Il y a ceux qui, voyant de loin leur fils ouvrir ses cahiers pendant une demie-heure, se convainquent que les devoirs sont faits. Ou qu'ils sont faits dans la chambre, leur fils y reste d'ailleurs consciencieusement le soir. Ils oublient juste que dans la chambre, il y a une télé, offerte pour le récompenser de ses efforts à l'école. Enfin, pour l'encourager à travailler, parce que ce n'est pas un foudre de guerre. Il y a cette mère qui élève ses fils comme si elle était seule, capable de me dire calmement "à la maison, j'ai trois enfants, mon mari et mes deux fils. Aucun ne sait résister aux tentations". À bout de force, après des mois d'alerte et de négociation avec son mari, elle réussit à le convaincre qu'il faut envoyer le fils en pensionnat, parce qu'à la maison, ce n'est plus possible.
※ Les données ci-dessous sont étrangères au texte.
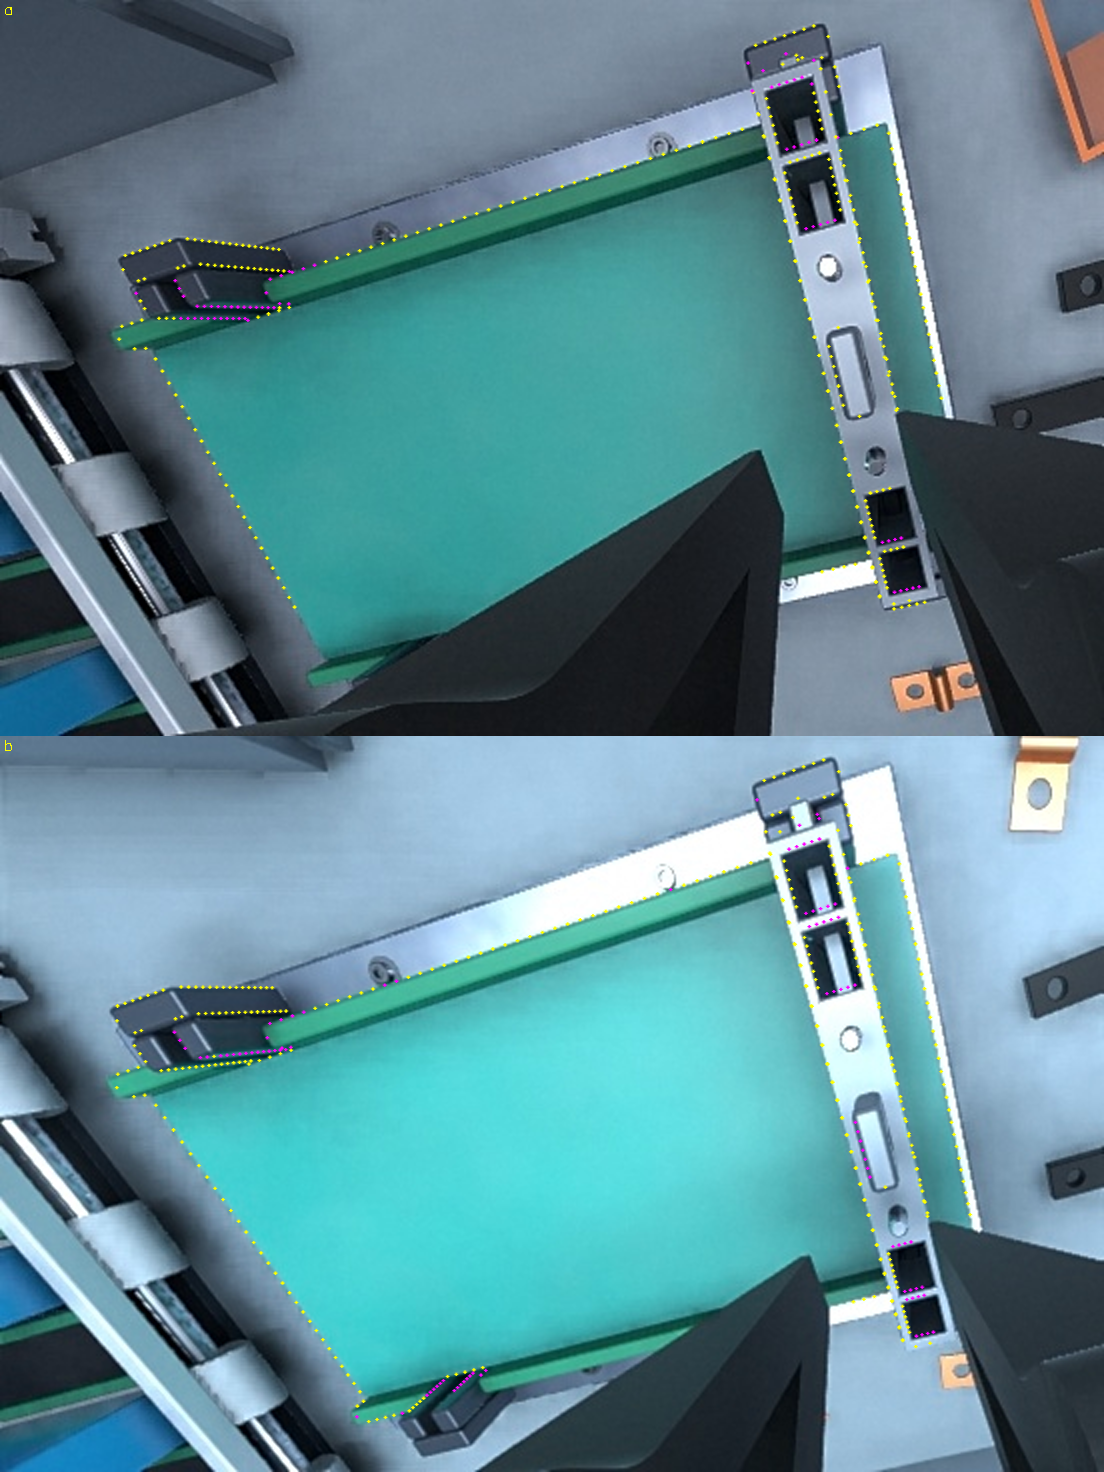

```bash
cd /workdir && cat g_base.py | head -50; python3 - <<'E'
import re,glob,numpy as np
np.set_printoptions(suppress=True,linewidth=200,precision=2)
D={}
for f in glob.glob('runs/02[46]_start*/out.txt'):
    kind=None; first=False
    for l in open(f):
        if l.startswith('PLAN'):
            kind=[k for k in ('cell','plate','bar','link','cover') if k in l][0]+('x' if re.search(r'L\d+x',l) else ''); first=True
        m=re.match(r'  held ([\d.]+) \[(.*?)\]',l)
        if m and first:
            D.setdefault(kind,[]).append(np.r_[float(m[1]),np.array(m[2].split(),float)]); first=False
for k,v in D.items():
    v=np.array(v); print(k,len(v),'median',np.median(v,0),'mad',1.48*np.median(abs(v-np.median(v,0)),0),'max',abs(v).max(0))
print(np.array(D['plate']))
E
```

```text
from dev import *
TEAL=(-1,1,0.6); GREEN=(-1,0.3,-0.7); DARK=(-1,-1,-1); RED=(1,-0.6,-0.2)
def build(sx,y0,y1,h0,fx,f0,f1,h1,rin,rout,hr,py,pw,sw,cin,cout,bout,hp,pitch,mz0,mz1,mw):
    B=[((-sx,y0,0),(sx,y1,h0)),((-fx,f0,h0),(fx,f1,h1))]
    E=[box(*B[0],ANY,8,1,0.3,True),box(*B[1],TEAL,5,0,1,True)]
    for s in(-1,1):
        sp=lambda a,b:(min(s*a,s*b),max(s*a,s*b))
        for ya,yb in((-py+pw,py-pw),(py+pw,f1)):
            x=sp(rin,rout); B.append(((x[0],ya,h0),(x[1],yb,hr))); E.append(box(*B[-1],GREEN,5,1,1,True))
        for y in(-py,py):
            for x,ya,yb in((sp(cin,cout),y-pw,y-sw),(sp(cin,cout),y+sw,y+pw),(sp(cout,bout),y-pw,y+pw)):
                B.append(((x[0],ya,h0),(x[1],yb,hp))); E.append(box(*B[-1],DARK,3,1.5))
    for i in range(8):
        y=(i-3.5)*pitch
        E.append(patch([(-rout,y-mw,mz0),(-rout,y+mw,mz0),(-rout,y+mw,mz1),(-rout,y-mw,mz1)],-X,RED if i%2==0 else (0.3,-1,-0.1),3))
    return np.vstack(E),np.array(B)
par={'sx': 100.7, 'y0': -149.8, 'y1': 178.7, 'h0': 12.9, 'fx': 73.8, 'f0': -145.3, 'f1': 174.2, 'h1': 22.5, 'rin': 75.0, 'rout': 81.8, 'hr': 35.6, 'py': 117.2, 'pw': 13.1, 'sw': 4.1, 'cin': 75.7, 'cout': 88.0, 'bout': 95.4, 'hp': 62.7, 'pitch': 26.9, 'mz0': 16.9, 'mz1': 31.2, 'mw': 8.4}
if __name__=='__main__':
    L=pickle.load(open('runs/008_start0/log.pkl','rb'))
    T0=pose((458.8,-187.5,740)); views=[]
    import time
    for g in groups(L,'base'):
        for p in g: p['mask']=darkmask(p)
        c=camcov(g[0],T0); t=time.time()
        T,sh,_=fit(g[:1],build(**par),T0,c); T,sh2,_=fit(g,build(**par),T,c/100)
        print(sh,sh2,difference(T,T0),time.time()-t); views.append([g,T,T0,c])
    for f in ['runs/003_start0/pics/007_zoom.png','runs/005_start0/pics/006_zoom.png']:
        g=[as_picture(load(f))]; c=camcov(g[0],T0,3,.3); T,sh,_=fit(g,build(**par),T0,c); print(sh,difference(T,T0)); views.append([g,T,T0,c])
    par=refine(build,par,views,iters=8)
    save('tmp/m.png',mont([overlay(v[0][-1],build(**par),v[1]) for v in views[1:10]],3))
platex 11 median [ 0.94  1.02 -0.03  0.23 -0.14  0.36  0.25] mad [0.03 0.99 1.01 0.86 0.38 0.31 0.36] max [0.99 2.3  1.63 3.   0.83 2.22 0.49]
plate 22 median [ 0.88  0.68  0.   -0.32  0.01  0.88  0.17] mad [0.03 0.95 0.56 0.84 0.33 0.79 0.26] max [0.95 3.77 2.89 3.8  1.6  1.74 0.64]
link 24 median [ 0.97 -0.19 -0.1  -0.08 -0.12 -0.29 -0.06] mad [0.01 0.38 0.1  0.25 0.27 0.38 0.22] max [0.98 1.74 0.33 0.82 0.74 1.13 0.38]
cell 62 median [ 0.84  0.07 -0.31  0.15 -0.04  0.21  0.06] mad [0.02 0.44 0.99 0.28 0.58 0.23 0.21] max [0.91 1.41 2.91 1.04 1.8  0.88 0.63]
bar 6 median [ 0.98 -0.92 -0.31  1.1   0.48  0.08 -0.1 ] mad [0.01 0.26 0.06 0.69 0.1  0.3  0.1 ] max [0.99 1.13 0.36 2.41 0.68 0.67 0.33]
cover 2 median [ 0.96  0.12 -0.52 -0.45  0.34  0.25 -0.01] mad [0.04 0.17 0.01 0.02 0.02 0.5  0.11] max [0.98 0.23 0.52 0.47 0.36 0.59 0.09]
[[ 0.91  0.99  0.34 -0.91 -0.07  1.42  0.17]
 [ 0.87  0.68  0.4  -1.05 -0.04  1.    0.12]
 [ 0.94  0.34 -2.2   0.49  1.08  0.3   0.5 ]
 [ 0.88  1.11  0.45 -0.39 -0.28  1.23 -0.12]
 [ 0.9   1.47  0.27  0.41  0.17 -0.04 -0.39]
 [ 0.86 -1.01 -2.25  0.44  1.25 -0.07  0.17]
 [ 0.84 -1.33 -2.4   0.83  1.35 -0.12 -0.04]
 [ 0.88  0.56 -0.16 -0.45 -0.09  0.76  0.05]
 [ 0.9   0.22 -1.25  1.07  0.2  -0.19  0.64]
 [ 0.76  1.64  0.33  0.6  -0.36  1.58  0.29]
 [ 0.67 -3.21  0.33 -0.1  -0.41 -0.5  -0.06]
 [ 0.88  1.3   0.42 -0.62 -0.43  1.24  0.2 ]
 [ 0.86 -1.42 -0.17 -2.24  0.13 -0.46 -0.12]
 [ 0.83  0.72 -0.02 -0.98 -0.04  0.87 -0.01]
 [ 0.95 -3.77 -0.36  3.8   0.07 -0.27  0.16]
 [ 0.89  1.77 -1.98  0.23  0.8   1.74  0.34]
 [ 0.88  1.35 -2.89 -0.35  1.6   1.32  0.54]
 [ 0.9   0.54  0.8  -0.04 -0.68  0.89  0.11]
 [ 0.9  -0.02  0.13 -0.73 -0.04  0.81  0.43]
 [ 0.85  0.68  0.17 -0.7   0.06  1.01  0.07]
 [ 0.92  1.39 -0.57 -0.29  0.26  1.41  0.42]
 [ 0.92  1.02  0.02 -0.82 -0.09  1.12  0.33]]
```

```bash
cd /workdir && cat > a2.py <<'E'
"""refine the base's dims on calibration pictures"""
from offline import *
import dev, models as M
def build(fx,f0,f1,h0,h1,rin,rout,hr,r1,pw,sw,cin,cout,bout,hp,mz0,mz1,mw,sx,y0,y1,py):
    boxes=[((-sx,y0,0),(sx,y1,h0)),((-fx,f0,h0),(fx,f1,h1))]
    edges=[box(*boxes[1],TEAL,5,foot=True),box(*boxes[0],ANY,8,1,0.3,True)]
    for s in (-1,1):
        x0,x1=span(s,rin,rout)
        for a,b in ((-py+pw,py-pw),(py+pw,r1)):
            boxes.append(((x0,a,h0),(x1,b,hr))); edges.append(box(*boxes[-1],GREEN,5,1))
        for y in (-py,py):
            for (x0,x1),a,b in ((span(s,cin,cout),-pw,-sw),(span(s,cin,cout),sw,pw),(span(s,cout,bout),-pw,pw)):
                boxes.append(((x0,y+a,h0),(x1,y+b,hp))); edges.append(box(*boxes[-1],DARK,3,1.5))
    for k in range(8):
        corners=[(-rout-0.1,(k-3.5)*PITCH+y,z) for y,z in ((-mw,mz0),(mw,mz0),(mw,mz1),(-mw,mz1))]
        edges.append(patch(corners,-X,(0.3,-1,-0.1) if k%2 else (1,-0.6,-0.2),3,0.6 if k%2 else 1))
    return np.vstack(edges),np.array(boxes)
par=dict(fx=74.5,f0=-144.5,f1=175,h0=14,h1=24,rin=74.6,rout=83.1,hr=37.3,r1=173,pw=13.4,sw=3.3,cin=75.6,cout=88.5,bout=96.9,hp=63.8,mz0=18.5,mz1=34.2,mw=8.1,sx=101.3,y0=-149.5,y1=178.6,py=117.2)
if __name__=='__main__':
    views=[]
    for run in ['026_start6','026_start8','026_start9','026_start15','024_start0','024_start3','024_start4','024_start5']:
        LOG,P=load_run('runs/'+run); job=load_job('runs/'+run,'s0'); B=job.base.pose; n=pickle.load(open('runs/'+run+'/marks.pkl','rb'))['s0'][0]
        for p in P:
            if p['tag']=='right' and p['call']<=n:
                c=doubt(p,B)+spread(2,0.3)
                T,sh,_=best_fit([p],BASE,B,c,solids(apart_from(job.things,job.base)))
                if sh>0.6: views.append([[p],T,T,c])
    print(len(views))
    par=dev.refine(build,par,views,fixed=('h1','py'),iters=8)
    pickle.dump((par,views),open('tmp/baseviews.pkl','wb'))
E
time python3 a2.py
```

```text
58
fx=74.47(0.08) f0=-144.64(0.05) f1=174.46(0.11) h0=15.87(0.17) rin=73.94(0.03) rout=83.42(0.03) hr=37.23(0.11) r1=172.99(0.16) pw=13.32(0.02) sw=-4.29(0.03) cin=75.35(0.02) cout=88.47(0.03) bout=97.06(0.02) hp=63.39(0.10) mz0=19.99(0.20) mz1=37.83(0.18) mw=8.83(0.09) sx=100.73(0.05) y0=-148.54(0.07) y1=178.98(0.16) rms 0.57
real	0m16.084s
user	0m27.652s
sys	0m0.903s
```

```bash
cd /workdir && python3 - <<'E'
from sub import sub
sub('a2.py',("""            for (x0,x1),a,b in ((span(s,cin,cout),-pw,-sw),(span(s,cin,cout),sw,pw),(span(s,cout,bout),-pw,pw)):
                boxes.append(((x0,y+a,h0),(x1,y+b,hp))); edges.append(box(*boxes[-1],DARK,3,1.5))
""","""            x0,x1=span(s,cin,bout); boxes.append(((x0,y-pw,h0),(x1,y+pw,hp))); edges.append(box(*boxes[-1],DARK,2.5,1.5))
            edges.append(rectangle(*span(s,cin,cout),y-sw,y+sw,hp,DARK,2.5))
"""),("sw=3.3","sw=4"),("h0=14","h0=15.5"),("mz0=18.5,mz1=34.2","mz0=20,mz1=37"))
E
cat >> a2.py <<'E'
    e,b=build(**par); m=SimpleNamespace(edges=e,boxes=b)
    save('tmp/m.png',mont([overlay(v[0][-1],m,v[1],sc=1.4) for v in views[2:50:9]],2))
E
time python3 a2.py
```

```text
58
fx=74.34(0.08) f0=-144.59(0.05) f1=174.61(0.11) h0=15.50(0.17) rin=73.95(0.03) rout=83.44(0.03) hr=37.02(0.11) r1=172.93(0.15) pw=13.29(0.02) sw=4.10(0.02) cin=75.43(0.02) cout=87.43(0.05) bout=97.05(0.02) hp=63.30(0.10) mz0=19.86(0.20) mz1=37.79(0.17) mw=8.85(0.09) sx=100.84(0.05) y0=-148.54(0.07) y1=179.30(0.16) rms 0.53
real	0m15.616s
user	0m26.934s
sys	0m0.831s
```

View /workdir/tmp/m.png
Et puis il y a les parents courage. Des mères isolées qui s'épuisent au travail, peu ou pas qualifiées, mal rémunérées, jusqu'à pas d'heure. ll y a celle qui tient aussi strictement que possible des fils remuants. Un coup de fil ou un entretien transforme son numéro 3, joyeux drille, en clown triste. Le clown se tient un mois puis glisse à nouveau en douceur sur la mauvaise pente. Avec cette mère, la première conversation avait commencé comme une attaque en règle contre moi, la prof, qui ne comprenait pas ce que c'était que d'avoir des enfants, la preuve, je donnais des rendez-vous le samedi. Comment lui dire?... Menue à en être maigre, elle élève trois fils, ses fils pour de vrai cette fois, en serrant la vis par crainte des bêtises --- elle sait par expérience que les bougres ont de la ressource en la matière --- et en s'épuisant à son travail d'aide soignante. Il faut compatir, prêcher et espérer que le prêche sera utile.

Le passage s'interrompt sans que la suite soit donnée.